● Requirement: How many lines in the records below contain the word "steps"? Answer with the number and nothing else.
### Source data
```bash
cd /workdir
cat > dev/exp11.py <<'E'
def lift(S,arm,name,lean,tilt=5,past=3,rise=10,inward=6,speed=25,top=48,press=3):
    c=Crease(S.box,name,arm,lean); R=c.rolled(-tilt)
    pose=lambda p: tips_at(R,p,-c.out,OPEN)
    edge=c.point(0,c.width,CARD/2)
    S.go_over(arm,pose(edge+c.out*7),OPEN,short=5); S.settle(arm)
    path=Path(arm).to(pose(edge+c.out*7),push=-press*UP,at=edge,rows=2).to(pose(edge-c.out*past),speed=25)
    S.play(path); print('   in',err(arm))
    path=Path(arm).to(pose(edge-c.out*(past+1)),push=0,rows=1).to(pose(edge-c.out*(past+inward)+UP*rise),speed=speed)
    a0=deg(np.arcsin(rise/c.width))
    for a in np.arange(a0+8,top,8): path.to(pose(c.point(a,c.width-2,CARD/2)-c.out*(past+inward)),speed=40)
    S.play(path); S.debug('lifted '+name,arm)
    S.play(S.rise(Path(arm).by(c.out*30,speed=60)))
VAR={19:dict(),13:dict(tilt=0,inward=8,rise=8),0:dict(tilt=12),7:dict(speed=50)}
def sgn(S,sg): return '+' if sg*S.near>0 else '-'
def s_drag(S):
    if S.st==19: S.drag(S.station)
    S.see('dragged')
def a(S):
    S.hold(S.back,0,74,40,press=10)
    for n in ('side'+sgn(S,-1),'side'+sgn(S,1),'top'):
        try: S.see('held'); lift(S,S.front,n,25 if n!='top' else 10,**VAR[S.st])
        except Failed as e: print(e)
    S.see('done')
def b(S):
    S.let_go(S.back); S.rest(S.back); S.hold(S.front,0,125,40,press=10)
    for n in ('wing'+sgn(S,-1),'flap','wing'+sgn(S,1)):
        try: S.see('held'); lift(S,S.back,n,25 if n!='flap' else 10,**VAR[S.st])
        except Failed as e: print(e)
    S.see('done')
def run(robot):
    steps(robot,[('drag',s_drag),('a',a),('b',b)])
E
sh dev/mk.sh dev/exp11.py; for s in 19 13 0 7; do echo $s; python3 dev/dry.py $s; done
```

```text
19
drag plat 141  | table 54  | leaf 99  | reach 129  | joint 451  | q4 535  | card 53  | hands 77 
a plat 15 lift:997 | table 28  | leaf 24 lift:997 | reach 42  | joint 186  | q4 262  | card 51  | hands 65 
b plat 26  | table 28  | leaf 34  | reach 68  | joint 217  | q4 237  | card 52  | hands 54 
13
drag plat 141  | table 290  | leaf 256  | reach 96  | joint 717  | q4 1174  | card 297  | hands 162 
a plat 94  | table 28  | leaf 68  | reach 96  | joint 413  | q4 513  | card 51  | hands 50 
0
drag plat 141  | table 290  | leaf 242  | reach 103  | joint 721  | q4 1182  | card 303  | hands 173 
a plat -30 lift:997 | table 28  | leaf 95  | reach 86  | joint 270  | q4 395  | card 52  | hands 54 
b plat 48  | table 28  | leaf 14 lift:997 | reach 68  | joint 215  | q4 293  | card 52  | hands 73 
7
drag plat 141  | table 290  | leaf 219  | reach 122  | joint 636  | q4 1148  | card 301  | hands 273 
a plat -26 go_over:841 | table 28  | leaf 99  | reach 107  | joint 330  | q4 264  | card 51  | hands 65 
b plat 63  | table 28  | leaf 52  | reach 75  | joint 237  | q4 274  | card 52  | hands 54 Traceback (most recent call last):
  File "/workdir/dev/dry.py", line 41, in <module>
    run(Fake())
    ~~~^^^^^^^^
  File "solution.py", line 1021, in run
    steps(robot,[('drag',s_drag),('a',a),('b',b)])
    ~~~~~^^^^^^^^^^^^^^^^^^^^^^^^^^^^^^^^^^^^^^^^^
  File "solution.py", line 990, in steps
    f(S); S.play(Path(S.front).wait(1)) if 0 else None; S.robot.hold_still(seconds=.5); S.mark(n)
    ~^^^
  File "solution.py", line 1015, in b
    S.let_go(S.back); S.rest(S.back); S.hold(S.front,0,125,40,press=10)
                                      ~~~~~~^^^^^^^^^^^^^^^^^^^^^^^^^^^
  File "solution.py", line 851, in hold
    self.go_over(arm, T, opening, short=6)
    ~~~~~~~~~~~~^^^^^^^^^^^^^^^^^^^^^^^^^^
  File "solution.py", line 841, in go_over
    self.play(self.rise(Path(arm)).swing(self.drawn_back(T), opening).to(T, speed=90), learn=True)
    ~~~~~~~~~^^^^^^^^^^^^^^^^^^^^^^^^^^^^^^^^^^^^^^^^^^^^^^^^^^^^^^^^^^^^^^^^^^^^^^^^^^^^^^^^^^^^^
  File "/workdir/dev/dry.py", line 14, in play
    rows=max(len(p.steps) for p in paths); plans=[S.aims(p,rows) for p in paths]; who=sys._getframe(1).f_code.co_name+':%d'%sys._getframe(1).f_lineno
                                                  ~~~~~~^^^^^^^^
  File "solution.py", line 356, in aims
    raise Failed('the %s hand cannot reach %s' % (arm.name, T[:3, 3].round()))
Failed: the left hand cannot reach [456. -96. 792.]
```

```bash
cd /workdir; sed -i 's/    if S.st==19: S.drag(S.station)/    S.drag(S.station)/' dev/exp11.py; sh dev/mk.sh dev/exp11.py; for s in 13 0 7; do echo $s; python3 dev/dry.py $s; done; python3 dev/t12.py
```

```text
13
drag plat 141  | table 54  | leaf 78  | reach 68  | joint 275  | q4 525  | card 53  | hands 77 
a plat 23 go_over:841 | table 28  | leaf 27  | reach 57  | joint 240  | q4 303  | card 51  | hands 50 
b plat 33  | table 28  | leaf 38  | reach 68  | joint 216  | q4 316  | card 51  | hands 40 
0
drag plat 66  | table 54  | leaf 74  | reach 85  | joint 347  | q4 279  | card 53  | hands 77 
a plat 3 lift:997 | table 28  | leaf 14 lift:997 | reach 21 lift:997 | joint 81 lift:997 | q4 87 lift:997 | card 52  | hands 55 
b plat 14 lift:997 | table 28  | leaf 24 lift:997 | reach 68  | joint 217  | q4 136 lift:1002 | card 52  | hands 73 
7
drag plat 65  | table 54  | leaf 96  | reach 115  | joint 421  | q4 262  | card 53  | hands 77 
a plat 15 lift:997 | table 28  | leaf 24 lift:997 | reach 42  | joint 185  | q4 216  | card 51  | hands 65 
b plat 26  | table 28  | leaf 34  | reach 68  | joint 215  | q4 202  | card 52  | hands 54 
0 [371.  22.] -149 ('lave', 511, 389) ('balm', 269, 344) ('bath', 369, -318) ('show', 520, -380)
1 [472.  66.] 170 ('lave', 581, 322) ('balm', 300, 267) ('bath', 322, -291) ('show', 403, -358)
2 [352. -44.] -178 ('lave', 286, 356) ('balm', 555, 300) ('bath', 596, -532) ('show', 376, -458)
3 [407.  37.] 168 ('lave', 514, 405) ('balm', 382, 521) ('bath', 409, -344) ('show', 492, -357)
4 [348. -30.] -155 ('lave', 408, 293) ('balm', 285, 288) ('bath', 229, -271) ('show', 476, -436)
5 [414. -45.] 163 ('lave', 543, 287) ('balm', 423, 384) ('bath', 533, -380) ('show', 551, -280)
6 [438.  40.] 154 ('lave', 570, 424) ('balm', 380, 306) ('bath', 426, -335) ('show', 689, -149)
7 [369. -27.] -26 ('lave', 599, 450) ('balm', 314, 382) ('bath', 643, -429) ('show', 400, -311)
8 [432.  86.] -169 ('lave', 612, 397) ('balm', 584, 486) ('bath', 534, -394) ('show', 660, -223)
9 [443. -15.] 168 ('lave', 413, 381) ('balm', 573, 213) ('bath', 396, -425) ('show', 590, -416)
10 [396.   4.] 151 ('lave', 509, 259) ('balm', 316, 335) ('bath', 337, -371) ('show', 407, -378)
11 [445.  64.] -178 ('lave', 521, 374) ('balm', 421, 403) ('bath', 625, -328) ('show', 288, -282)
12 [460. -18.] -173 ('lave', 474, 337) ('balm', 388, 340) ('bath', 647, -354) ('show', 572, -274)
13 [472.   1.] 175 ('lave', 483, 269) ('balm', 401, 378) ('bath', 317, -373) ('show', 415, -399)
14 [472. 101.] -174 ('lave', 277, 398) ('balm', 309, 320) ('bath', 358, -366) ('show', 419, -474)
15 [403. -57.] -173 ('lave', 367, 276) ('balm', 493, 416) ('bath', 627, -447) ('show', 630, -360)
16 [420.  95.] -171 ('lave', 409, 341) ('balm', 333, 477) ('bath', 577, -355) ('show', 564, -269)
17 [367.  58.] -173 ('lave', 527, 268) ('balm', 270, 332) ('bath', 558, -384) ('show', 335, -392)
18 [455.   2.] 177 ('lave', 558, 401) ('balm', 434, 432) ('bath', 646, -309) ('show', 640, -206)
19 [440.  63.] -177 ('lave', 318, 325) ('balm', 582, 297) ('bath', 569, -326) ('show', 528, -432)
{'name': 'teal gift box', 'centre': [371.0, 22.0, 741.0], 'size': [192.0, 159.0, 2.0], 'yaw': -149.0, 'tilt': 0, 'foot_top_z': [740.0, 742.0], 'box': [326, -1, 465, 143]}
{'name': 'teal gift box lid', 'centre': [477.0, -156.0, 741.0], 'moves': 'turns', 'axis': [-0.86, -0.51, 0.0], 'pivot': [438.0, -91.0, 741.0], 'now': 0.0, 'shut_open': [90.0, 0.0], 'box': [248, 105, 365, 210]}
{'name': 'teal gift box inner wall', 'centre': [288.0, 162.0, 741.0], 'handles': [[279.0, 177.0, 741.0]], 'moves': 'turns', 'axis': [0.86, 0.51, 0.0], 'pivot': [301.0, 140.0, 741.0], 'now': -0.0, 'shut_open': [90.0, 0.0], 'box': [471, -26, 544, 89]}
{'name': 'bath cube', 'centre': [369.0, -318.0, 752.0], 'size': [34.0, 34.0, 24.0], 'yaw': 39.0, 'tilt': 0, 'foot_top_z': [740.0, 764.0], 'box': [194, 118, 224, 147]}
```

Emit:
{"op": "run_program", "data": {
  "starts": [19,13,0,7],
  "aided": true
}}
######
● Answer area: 4